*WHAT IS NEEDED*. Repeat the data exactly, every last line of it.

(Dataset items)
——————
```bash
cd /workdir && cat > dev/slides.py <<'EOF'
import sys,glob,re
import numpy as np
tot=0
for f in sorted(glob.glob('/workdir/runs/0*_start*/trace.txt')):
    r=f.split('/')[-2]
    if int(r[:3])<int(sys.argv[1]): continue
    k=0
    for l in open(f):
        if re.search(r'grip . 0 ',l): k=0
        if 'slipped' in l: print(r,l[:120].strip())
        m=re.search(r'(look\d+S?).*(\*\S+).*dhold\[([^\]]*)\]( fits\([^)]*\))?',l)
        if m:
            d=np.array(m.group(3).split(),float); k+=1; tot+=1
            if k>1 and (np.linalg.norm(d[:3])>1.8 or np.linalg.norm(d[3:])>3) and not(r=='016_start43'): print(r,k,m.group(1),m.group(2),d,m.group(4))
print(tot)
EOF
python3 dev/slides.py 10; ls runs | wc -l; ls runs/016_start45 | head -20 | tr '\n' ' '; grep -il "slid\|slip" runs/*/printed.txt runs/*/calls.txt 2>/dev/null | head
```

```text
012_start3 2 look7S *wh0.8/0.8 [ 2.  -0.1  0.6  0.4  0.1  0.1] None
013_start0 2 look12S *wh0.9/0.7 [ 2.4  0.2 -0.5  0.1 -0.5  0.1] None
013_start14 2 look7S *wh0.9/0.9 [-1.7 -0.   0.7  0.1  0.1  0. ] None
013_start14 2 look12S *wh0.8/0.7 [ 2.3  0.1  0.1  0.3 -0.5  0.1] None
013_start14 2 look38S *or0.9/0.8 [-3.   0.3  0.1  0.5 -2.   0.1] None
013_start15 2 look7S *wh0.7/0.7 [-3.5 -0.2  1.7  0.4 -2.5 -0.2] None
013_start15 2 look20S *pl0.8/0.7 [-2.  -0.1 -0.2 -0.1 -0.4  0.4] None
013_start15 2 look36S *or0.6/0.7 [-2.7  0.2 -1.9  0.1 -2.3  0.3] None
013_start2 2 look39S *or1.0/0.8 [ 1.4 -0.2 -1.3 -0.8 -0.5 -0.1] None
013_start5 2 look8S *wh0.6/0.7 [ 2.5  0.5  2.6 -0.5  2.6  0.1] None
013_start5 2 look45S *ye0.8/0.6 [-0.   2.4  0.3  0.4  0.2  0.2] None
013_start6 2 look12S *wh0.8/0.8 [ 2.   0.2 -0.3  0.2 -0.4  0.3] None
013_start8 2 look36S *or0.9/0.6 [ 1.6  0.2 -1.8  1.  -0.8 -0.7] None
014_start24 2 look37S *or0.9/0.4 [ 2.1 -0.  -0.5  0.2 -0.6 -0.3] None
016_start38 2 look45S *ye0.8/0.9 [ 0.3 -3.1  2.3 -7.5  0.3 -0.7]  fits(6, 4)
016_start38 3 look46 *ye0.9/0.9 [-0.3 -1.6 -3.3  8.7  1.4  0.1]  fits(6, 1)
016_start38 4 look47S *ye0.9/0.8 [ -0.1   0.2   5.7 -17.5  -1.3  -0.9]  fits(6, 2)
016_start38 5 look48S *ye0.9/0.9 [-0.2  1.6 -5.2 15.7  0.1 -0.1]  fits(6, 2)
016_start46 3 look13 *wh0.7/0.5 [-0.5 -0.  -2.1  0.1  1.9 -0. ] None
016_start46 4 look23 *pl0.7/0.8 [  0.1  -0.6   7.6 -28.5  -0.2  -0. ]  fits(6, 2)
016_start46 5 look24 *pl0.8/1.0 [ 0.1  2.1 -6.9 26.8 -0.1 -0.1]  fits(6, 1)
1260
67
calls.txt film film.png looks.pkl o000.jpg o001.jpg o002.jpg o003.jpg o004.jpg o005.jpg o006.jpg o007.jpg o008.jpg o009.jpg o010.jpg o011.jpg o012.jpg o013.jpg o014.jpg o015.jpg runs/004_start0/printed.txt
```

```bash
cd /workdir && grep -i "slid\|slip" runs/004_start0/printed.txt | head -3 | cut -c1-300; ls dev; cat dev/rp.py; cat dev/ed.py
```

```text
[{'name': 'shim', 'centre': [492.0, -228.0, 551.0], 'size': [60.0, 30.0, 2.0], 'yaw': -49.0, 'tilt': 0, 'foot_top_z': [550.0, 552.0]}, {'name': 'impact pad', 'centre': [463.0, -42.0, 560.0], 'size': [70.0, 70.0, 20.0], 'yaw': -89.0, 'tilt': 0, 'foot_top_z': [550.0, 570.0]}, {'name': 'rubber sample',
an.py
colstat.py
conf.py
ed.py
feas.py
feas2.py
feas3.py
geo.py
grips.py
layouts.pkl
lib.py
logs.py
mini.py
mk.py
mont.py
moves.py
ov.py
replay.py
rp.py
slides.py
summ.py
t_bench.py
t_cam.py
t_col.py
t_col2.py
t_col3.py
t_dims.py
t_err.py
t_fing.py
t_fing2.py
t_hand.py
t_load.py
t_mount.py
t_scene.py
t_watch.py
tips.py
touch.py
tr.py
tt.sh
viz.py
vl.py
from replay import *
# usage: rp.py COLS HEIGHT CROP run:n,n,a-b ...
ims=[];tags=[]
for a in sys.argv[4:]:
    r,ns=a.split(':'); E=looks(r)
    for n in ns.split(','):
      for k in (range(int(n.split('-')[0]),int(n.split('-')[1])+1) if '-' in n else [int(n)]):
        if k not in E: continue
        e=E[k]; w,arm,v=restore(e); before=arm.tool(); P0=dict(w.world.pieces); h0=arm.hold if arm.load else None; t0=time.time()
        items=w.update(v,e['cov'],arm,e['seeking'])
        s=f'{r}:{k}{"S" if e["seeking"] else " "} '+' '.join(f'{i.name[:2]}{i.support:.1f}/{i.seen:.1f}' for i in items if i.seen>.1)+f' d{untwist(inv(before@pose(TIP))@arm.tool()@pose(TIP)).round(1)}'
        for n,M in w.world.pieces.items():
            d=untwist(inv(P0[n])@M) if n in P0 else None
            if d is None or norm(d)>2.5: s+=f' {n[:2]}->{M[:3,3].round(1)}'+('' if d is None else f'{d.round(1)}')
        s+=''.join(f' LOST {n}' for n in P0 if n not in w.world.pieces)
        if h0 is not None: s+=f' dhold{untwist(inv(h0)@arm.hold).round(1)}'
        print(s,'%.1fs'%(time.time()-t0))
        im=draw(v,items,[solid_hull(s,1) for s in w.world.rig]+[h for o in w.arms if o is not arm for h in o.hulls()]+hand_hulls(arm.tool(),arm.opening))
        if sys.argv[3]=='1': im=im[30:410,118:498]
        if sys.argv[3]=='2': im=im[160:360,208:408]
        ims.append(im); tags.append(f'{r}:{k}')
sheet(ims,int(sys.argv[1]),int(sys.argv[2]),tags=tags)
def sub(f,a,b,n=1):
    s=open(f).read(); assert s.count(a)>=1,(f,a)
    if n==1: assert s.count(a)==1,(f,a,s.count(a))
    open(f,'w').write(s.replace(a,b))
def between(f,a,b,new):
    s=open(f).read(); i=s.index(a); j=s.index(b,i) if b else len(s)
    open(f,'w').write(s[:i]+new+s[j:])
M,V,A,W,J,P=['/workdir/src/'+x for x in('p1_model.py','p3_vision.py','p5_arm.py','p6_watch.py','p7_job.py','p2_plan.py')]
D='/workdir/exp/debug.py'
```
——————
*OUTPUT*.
```bash
cd /workdir && cat > dev/slides.py <<'EOF'
import sys,glob,re
import numpy as np
tot=0
for f in sorted(glob.glob('/workdir/runs/0*_start*/trace.txt')):
    r=f.split('/')[-2]
    if int(r[:3])<int(sys.argv[1]): continue
    k=0
    for l in open(f):
        if re.search(r'grip . 0 ',l): k=0
        if 'slipped' in l: print(r,l[:120].strip())
        m=re.search(r'(look\d+S?).*(\*\S+).*dhold\[([^\]]*)\]( fits\([^)]*\))?',l)
        if m:
            d=np.array(m.group(3).split(),float); k+=1; tot+=1
            if k>1 and (np.linalg.norm(d[:3])>1.8 or np.linalg.norm(d[3:])>3) and not(r=='016_start43'): print(r,k,m.group(1),m.group(2),d,m.group(4))
print(tot)
EOF
python3 dev/slides.py 10; ls runs | wc -l; ls runs/016_start45 | head -20 | tr '\n' ' '; grep -il "slid\|slip" runs/*/printed.txt runs/*/calls.txt 2>/dev/null | head
```

```text
012_start3 2 look7S *wh0.8/0.8 [ 2.  -0.1  0.6  0.4  0.1  0.1] None
013_start0 2 look12S *wh0.9/0.7 [ 2.4  0.2 -0.5  0.1 -0.5  0.1] None
013_start14 2 look7S *wh0.9/0.9 [-1.7 -0.   0.7  0.1  0.1  0. ] None
013_start14 2 look12S *wh0.8/0.7 [ 2.3  0.1  0.1  0.3 -0.5  0.1] None
013_start14 2 look38S *or0.9/0.8 [-3.   0.3  0.1  0.5 -2.   0.1] None
013_start15 2 look7S *wh0.7/0.7 [-3.5 -0.2  1.7  0.4 -2.5 -0.2] None
013_start15 2 look20S *pl0.8/0.7 [-2.  -0.1 -0.2 -0.1 -0.4  0.4] None
013_start15 2 look36S *or0.6/0.7 [-2.7  0.2 -1.9  0.1 -2.3  0.3] None
013_start2 2 look39S *or1.0/0.8 [ 1.4 -0.2 -1.3 -0.8 -0.5 -0.1] None
013_start5 2 look8S *wh0.6/0.7 [ 2.5  0.5  2.6 -0.5  2.6  0.1] None
013_start5 2 look45S *ye0.8/0.6 [-0.   2.4  0.3  0.4  0.2  0.2] None
013_start6 2 look12S *wh0.8/0.8 [ 2.   0.2 -0.3  0.2 -0.4  0.3] None
013_start8 2 look36S *or0.9/0.6 [ 1.6  0.2 -1.8  1.  -0.8 -0.7] None
014_start24 2 look37S *or0.9/0.4 [ 2.1 -0.  -0.5  0.2 -0.6 -0.3] None
016_start38 2 look45S *ye0.8/0.9 [ 0.3 -3.1  2.3 -7.5  0.3 -0.7]  fits(6, 4)
016_start38 3 look46 *ye0.9/0.9 [-0.3 -1.6 -3.3  8.7  1.4  0.1]  fits(6, 1)
016_start38 4 look47S *ye0.9/0.8 [ -0.1   0.2   5.7 -17.5  -1.3  -0.9]  fits(6, 2)
016_start38 5 look48S *ye0.9/0.9 [-0.2  1.6 -5.2 15.7  0.1 -0.1]  fits(6, 2)
016_start46 3 look13 *wh0.7/0.5 [-0.5 -0.  -2.1  0.1  1.9 -0. ] None
016_start46 4 look23 *pl0.7/0.8 [  0.1  -0.6   7.6 -28.5  -0.2  -0. ]  fits(6, 2)
016_start46 5 look24 *pl0.8/1.0 [ 0.1  2.1 -6.9 26.8 -0.1 -0.1]  fits(6, 1)
1260
67
calls.txt film film.png looks.pkl o000.jpg o001.jpg o002.jpg o003.jpg o004.jpg o005.jpg o006.jpg o007.jpg o008.jpg o009.jpg o010.jpg o011.jpg o012.jpg o013.jpg o014.jpg o015.jpg runs/004_start0/printed.txt
```

```bash
cd /workdir && grep -i "slid\|slip" runs/004_start0/printed.txt | head -3 | cut -c1-300; ls dev; cat dev/rp.py; cat dev/ed.py
```

```text
[{'name': 'shim', 'centre': [492.0, -228.0, 551.0], 'size': [60.0, 30.0, 2.0], 'yaw': -49.0, 'tilt': 0, 'foot_top_z': [550.0, 552.0]}, {'name': 'impact pad', 'centre': [463.0, -42.0, 560.0], 'size': [70.0, 70.0, 20.0], 'yaw': -89.0, 'tilt': 0, 'foot_top_z': [550.0, 570.0]}, {'name': 'rubber sample',
an.py
colstat.py
conf.py
ed.py
feas.py
feas2.py
feas3.py
geo.py
grips.py
layouts.pkl
lib.py
logs.py
mini.py
mk.py
mont.py
moves.py
ov.py
replay.py
rp.py
slides.py
summ.py
t_bench.py
t_cam.py
t_col.py
t_col2.py
t_col3.py
t_dims.py
t_err.py
t_fing.py
t_fing2.py
t_hand.py
t_load.py
t_mount.py
t_scene.py
t_watch.py
tips.py
touch.py
tr.py
tt.sh
viz.py
vl.py
from replay import *
# usage: rp.py COLS HEIGHT CROP run:n,n,a-b ...
ims=[];tags=[]
for a in sys.argv[4:]:
    r,ns=a.split(':'); E=looks(r)
    for n in ns.split(','):
      for k in (range(int(n.split('-')[0]),int(n.split('-')[1])+1) if '-' in n else [int(n)]):
        if k not in E: continue
        e=E[k]; w,arm,v=restore(e); before=arm.tool(); P0=dict(w.world.pieces); h0=arm.hold if arm.load else None; t0=time.time()
        items=w.update(v,e['cov'],arm,e['seeking'])
        s=f'{r}:{k}{"S" if e["seeking"] else " "} '+' '.join(f'{i.name[:2]}{i.support:.1f}/{i.seen:.1f}' for i in items if i.seen>.1)+f' d{untwist(inv(before@pose(TIP))@arm.tool()@pose(TIP)).round(1)}'
        for n,M in w.world.pieces.items():
            d=untwist(inv(P0[n])@M) if n in P0 else None
            if d is None or norm(d)>2.5: s+=f' {n[:2]}->{M[:3,3].round(1)}'+('' if d is None else f'{d.round(1)}')
        s+=''.join(f' LOST {n}' for n in P0 if n not in w.world.pieces)
        if h0 is not None: s+=f' dhold{untwist(inv(h0)@arm.hold).round(1)}'
        print(s,'%.1fs'%(time.time()-t0))
        im=draw(v,items,[solid_hull(s,1) for s in w.world.rig]+[h for o in w.arms if o is not arm for h in o.hulls()]+hand_hulls(arm.tool(),arm.opening))
        if sys.argv[3]=='1': im=im[30:410,118:498]
        if sys.argv[3]=='2': im=im[160:360,208:408]
        ims.append(im); tags.append(f'{r}:{k}')
sheet(ims,int(sys.argv[1]),int(sys.argv[2]),tags=tags)
def sub(f,a,b,n=1):
    s=open(f).read(); assert s.count(a)>=1,(f,a)
    if n==1: assert s.count(a)==1,(f,a,s.count(a))
    open(f,'w').write(s.replace(a,b))
def between(f,a,b,new):
    s=open(f).read(); i=s.index(a); j=s.index(b,i) if b else len(s)
    open(f,'w').write(s[:i]+new+s[j:])
M,V,A,W,J,P=['/workdir/src/'+x for x in('p1_model.py','p3_vision.py','p5_arm.py','p6_watch.py','p7_job.py','p2_plan.py')]
D='/workdir/exp/debug.py'
```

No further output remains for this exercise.